Stefano Fortunato

Personal information
- Date of birth: 15 January 1990 (age 36)
- Place of birth: Turin, Italy
- Height: 1.84 m (6 ft 1⁄2 in)
- Position: Goalkeeper

Youth career
- Montecchio Maggiore

Senior career*
- Years: Team / Apps / (Gls)
- 2006–2009: Montecchio Maggiore / 16 / (0)
- 2008–2009: → Parma (loan) / 0 / (0)
- 2009–2011: Pro Patria / 0 / (0)
- 2011–2012: Modena / 1 / (0)
- 2012–2013: Vicenza / 0 / (0)
- 2013–2015: Venezia / 36 / (0)
- 2016: Novara / 0 / (0)
- 2016–2017: South Tyrol / 2 / (0)
- 2017–2018: Vicenza / 0 / (0)

= Stefano Fortunato =

Italian footballer

Stefano Fortunato (born 15 January 1990) is an Italian footballer who plays as a goalkeeper.

==Biography==
Son of former footballer Daniele Fortunato, Fortunato started his career at Veneto club Montecchio Maggiore. Fortunato was selected by the Veneto Regional Allievi Representative Team in 2006. He made his senior debut in 2006–07 Serie D season. In August 2008, he was signed by Serie A club Parma. He was the backup of Andrea Gasparri in the "spring" under-20 league. In 2009, he left for Italian third tier club Pro Patria. In 2010–11 Lega Pro Seconda Divisione, Fortunato was the fourth keeper behind Luca Anania, Matteo Andreoletti and Andrea Sala.

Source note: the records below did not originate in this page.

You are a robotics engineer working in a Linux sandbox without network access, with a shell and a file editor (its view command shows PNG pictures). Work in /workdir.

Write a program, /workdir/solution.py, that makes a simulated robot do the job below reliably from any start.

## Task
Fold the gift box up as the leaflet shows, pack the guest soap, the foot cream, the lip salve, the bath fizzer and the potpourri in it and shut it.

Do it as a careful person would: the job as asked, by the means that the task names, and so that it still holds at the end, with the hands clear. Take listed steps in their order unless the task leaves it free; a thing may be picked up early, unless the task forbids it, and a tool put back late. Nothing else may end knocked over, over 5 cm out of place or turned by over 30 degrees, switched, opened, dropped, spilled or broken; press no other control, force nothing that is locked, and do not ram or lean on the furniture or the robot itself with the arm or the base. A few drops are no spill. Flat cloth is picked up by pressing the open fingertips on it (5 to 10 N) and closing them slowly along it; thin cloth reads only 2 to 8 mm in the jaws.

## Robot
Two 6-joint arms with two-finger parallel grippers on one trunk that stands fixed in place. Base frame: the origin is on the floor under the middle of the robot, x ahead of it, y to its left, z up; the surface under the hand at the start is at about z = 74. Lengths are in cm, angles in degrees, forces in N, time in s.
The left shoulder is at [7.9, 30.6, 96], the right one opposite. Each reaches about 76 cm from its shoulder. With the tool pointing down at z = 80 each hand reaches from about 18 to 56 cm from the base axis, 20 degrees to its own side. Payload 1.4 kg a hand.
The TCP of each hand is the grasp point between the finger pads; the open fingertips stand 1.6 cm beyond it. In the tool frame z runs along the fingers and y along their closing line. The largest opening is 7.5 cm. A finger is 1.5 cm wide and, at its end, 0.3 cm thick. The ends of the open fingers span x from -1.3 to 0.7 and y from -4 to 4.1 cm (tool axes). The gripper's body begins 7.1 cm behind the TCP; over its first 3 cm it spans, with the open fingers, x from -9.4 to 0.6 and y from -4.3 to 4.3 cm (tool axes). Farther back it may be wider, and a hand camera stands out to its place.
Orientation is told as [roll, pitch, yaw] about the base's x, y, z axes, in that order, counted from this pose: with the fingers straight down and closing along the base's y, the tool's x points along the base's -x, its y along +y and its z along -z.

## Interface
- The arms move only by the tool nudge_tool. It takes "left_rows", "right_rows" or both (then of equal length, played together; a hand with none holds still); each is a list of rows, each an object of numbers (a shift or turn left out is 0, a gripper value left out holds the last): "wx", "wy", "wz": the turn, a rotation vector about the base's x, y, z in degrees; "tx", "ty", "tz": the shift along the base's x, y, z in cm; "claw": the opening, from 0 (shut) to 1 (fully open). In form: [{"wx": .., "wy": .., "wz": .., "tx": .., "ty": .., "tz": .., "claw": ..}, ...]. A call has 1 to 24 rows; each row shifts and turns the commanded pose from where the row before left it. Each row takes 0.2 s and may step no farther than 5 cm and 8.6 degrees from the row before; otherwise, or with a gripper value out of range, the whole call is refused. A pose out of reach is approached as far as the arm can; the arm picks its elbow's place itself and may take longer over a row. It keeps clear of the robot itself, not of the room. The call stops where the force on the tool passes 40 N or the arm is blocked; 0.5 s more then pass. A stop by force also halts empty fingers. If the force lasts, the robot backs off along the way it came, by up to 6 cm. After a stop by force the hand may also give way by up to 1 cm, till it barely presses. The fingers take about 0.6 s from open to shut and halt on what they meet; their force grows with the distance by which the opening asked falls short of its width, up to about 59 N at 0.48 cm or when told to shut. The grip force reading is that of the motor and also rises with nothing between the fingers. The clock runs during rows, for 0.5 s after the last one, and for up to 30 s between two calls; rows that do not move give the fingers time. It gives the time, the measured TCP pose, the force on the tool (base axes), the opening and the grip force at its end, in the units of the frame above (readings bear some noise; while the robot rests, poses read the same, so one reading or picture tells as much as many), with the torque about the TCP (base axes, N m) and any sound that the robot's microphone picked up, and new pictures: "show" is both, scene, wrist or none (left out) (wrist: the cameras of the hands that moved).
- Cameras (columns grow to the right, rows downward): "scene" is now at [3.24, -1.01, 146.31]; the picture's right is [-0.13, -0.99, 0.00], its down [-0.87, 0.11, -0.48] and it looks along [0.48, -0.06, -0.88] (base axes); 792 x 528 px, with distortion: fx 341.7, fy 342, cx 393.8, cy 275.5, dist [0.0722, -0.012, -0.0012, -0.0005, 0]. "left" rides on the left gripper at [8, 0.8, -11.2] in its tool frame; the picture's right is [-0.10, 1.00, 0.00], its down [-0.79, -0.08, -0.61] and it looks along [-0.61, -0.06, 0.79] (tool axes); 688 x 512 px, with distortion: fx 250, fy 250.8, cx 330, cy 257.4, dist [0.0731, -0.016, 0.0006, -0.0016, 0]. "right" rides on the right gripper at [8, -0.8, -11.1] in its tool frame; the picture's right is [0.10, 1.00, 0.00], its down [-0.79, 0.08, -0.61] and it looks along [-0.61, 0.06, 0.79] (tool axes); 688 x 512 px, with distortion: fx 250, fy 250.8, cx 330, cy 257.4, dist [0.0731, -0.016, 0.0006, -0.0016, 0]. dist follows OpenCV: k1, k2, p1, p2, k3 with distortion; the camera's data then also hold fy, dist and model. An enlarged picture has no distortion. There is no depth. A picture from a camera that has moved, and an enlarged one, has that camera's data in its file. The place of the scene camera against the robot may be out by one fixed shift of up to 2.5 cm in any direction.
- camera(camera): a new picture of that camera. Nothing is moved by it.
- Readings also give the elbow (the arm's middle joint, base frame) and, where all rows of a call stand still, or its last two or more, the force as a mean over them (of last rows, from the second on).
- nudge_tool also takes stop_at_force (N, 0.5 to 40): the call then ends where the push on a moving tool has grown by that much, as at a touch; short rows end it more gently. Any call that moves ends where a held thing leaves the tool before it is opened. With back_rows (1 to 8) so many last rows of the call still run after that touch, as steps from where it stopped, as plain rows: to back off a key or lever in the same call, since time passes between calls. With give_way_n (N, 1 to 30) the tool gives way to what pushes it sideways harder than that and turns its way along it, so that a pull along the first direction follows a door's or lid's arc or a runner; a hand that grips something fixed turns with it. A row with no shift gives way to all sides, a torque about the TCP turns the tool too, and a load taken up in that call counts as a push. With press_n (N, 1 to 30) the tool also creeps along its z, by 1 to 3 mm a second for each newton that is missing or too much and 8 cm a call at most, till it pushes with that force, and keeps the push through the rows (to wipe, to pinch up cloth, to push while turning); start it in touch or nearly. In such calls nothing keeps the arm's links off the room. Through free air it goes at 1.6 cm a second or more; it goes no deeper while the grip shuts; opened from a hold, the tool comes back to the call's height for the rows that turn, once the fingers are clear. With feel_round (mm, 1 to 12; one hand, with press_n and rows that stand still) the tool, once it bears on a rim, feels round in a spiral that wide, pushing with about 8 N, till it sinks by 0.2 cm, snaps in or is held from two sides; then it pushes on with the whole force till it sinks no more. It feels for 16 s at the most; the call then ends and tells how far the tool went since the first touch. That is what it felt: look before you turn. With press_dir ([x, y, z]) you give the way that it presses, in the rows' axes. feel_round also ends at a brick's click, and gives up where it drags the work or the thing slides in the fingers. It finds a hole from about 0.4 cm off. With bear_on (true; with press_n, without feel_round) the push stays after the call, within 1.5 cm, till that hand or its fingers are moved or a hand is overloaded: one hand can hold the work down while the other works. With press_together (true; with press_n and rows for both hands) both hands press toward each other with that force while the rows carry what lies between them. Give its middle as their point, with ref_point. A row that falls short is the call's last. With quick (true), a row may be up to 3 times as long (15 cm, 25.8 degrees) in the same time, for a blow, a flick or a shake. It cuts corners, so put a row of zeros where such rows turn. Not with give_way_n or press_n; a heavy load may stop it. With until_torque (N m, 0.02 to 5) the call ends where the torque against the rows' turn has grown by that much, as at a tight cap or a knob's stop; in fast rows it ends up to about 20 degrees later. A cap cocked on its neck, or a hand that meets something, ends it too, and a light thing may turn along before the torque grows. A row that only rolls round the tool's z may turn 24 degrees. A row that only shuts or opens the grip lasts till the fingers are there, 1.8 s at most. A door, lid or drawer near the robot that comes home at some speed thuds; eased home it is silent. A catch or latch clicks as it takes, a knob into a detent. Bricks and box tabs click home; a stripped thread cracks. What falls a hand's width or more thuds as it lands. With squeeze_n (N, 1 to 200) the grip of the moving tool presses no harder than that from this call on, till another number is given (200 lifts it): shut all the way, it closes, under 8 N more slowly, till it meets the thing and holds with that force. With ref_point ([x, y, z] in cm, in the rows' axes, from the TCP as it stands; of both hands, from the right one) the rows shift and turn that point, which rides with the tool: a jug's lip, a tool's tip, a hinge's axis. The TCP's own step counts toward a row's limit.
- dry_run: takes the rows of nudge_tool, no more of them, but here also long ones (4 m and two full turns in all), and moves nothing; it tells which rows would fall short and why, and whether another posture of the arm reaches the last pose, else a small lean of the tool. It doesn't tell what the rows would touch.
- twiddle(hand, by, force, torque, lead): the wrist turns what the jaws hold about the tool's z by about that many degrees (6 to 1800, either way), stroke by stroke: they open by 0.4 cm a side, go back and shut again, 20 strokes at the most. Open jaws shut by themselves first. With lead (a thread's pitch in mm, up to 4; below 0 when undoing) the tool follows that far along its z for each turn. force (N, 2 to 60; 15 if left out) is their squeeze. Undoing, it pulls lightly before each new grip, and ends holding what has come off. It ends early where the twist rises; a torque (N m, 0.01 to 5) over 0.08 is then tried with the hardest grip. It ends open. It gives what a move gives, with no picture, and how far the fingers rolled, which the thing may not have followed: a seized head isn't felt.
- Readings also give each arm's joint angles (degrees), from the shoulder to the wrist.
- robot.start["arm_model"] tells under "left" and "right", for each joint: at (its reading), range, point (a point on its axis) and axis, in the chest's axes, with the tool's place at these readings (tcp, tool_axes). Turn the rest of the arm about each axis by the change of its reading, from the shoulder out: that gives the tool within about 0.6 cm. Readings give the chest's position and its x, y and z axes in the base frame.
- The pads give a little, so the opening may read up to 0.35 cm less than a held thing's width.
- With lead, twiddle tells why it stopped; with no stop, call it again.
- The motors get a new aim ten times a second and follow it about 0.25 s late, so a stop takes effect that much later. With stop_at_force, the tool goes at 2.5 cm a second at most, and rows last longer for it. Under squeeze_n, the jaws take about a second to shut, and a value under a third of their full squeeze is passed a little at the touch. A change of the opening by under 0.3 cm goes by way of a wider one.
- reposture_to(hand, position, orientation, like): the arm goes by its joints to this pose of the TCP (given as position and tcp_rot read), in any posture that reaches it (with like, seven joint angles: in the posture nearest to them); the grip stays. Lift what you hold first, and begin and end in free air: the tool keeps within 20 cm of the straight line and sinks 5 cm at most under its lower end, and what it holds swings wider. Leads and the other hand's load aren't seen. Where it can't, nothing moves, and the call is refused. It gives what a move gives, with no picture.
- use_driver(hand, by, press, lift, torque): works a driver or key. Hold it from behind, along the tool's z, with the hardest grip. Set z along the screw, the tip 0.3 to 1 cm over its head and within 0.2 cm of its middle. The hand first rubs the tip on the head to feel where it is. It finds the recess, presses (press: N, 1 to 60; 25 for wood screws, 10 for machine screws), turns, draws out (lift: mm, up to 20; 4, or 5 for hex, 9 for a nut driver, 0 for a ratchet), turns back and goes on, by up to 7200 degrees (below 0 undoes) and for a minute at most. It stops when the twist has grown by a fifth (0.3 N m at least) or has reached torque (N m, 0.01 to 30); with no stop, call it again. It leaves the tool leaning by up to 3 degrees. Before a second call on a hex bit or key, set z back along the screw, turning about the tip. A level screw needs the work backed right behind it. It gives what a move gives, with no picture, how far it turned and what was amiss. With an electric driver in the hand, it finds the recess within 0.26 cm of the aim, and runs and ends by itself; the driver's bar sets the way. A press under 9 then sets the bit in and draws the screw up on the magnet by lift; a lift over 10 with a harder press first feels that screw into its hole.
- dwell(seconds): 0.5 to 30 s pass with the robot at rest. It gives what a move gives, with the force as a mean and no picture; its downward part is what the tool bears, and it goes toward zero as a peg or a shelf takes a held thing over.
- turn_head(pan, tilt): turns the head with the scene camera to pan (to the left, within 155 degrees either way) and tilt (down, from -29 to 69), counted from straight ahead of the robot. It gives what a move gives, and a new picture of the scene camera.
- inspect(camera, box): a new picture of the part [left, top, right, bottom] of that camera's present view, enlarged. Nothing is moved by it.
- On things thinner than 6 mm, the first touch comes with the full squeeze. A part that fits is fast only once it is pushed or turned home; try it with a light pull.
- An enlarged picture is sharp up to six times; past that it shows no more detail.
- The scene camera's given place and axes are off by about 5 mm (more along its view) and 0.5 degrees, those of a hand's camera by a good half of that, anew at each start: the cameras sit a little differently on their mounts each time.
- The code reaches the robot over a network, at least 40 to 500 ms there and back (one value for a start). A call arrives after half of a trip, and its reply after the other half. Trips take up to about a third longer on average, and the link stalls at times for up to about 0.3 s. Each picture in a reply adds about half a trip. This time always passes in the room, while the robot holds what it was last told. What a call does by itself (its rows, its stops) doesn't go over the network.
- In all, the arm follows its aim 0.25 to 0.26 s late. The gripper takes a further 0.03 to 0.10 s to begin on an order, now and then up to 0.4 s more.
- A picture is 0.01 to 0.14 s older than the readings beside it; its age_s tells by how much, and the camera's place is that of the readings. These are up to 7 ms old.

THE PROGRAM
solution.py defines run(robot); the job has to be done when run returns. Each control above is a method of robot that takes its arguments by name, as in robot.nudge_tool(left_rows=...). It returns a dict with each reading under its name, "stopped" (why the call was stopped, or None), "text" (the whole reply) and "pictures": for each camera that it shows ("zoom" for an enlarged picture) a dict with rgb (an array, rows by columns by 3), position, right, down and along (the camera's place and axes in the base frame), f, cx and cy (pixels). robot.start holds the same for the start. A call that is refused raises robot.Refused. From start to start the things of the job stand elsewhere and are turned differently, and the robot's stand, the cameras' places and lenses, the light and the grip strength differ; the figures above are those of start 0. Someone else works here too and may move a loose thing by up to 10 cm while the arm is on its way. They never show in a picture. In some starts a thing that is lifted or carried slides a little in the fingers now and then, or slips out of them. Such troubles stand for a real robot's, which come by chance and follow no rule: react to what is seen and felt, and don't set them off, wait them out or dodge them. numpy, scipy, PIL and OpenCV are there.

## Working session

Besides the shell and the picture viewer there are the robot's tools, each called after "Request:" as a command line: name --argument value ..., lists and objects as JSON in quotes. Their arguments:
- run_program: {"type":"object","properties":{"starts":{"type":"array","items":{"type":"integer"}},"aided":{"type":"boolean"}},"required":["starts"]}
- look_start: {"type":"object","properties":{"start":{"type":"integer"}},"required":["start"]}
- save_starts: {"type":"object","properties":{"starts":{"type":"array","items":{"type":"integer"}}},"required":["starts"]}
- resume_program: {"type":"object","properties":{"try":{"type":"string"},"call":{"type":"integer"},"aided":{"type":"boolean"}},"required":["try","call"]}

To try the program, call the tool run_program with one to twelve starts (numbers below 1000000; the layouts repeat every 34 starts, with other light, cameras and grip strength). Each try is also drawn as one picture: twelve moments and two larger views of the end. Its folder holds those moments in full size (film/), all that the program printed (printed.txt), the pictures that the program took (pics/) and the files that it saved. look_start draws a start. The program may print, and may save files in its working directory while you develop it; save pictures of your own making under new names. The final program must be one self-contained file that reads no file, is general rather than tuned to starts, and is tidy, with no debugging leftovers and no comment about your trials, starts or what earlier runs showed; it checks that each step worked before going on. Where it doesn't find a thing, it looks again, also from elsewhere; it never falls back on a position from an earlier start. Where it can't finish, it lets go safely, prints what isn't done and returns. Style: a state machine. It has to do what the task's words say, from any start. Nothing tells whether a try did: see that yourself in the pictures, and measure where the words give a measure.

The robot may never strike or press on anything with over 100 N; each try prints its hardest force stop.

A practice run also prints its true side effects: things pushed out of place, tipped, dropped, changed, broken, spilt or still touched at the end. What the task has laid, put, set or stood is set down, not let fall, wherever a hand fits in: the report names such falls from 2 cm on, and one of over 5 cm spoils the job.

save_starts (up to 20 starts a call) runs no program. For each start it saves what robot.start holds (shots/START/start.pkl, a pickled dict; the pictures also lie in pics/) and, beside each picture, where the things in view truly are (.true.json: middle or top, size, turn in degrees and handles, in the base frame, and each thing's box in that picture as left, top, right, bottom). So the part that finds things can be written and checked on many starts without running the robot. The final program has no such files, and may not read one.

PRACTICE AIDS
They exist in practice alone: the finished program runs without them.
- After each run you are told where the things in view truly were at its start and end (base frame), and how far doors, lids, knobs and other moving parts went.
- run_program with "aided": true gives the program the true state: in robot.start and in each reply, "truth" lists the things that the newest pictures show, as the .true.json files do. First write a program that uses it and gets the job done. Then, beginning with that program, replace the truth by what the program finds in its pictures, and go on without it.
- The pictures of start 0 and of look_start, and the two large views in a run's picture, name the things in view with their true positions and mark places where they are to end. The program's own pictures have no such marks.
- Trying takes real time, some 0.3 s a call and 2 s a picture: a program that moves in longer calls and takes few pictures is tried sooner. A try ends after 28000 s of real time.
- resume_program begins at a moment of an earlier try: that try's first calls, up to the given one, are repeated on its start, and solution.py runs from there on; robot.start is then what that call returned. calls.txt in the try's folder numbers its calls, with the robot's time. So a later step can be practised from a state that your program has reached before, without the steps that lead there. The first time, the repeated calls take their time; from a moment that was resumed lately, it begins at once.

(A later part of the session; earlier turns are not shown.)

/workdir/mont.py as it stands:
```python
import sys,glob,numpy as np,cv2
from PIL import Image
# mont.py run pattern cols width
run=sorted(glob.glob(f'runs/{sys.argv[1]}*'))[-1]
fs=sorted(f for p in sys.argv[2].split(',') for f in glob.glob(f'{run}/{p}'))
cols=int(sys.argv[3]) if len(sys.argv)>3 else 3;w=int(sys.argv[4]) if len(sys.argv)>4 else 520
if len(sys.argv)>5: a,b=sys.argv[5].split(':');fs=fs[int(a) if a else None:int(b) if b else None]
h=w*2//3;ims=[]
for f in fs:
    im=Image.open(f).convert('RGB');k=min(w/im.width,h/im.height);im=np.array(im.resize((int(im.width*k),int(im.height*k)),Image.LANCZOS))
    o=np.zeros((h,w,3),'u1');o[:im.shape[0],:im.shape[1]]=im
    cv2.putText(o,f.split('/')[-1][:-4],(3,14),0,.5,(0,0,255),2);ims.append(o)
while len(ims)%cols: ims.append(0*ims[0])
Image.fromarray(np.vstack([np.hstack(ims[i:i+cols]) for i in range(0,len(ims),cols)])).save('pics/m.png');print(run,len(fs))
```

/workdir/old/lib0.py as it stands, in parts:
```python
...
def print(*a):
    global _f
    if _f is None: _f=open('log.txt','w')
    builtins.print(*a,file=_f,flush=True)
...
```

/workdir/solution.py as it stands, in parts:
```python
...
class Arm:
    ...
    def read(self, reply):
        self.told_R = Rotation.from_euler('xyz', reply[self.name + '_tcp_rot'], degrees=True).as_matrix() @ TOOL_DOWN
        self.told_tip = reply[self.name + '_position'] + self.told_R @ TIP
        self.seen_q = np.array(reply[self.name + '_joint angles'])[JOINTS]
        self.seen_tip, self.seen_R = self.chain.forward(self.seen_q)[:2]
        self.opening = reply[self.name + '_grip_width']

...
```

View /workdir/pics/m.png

In July 2011, he was signed by Serie B club Modena. He was the understudy of Nicholas Caglioni and Matteo Guardalben. He made his club debut in 2011–12 Coppa Italia against top division club Chievo. Both teams fielded an inferior squad, and Modena lost to the Veneto side 0–3. Fortunato also played for Modena "spring" in round 2 to 4, round 10, 15 and 17 as overage player. He wore no.88 shirt in the first team. Fortunato made his Serie B debut as sub on 20 May 2012.

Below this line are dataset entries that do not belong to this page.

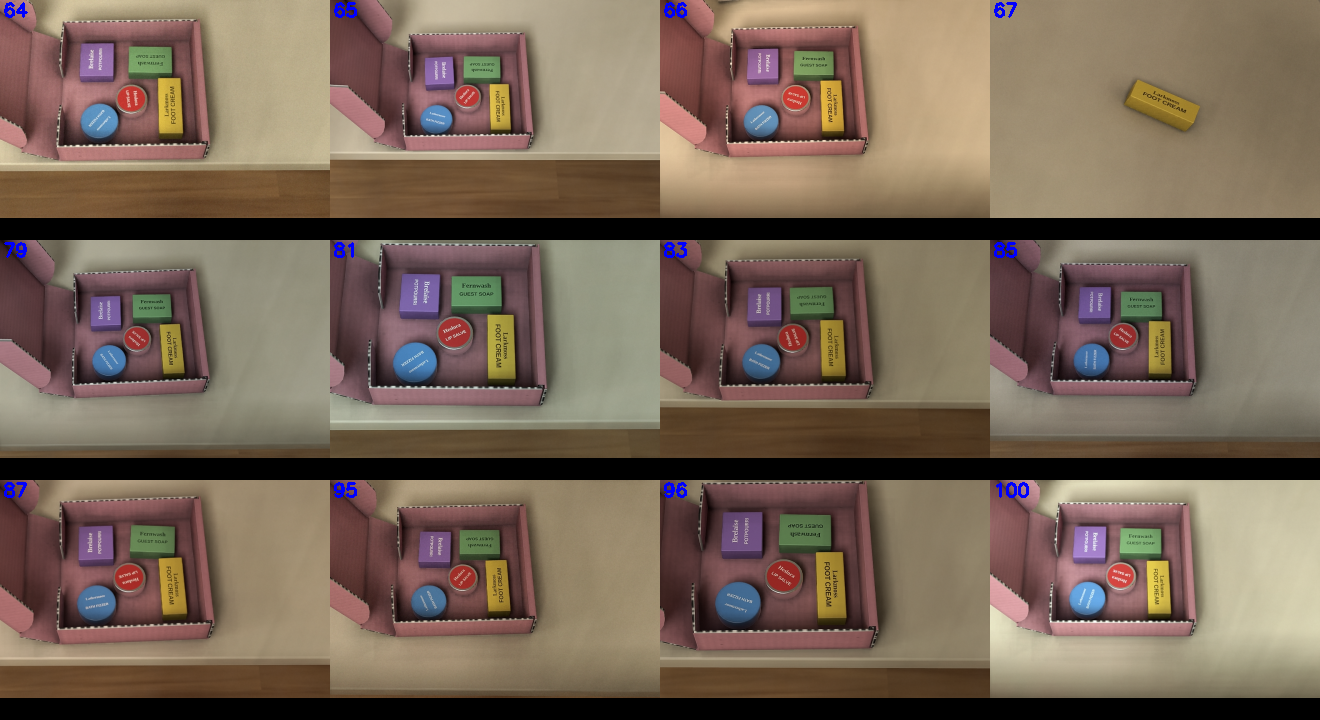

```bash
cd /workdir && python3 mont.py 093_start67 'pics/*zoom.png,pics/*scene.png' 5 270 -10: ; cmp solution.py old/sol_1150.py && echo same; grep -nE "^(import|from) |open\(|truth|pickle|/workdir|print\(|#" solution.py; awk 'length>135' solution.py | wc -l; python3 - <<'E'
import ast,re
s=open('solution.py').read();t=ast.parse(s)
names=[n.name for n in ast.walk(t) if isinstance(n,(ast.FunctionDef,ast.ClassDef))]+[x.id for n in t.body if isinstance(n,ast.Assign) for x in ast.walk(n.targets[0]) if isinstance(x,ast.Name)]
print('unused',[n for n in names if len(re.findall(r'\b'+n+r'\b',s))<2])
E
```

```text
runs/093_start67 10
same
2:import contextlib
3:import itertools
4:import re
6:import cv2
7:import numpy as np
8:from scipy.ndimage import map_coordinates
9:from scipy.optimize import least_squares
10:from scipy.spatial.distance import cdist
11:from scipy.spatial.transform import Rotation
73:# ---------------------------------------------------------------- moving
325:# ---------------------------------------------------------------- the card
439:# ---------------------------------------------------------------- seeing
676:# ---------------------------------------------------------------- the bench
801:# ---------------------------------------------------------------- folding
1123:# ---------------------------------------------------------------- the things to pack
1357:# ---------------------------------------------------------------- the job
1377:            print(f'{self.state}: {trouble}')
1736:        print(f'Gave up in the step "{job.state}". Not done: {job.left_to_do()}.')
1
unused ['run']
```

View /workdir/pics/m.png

In August 2012 he started to train with Vicenza Calcio. On 19 August Fortunato appeared for Vicenza as unused bench in 2012–13 Coppa Italia.

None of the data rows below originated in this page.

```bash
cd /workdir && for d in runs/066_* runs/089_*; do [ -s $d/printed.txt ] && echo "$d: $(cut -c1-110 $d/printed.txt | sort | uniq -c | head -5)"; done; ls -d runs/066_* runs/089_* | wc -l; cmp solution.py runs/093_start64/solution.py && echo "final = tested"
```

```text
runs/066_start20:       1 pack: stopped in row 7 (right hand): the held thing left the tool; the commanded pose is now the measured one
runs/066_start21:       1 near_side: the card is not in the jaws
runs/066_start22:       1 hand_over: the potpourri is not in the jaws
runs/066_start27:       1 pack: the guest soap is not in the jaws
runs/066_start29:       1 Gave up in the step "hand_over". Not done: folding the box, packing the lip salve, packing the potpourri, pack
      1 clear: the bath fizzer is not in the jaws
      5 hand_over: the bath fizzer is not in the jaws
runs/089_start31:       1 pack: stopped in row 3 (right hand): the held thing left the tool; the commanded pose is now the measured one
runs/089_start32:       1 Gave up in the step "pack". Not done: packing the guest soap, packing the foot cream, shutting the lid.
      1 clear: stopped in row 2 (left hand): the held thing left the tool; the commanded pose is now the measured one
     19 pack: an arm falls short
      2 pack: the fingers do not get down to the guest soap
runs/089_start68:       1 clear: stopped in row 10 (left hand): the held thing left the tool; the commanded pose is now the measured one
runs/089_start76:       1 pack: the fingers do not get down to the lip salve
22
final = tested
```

On 31 August 2013, he was signed by the third-tier club Venezia in 1-year contract.

After 8 months without a club, on 25 February 2016, Fortunato was signed by Novara. Arezzo also announced the signing of Fortunato on 9 June 2015. However, the deal did not materialize.

On 1 September 2016 Fortunato joined South Tyrol, replacing Achille Coser.

In 2017 Fortunato returned to Vicenza Calcio on a two-year contract.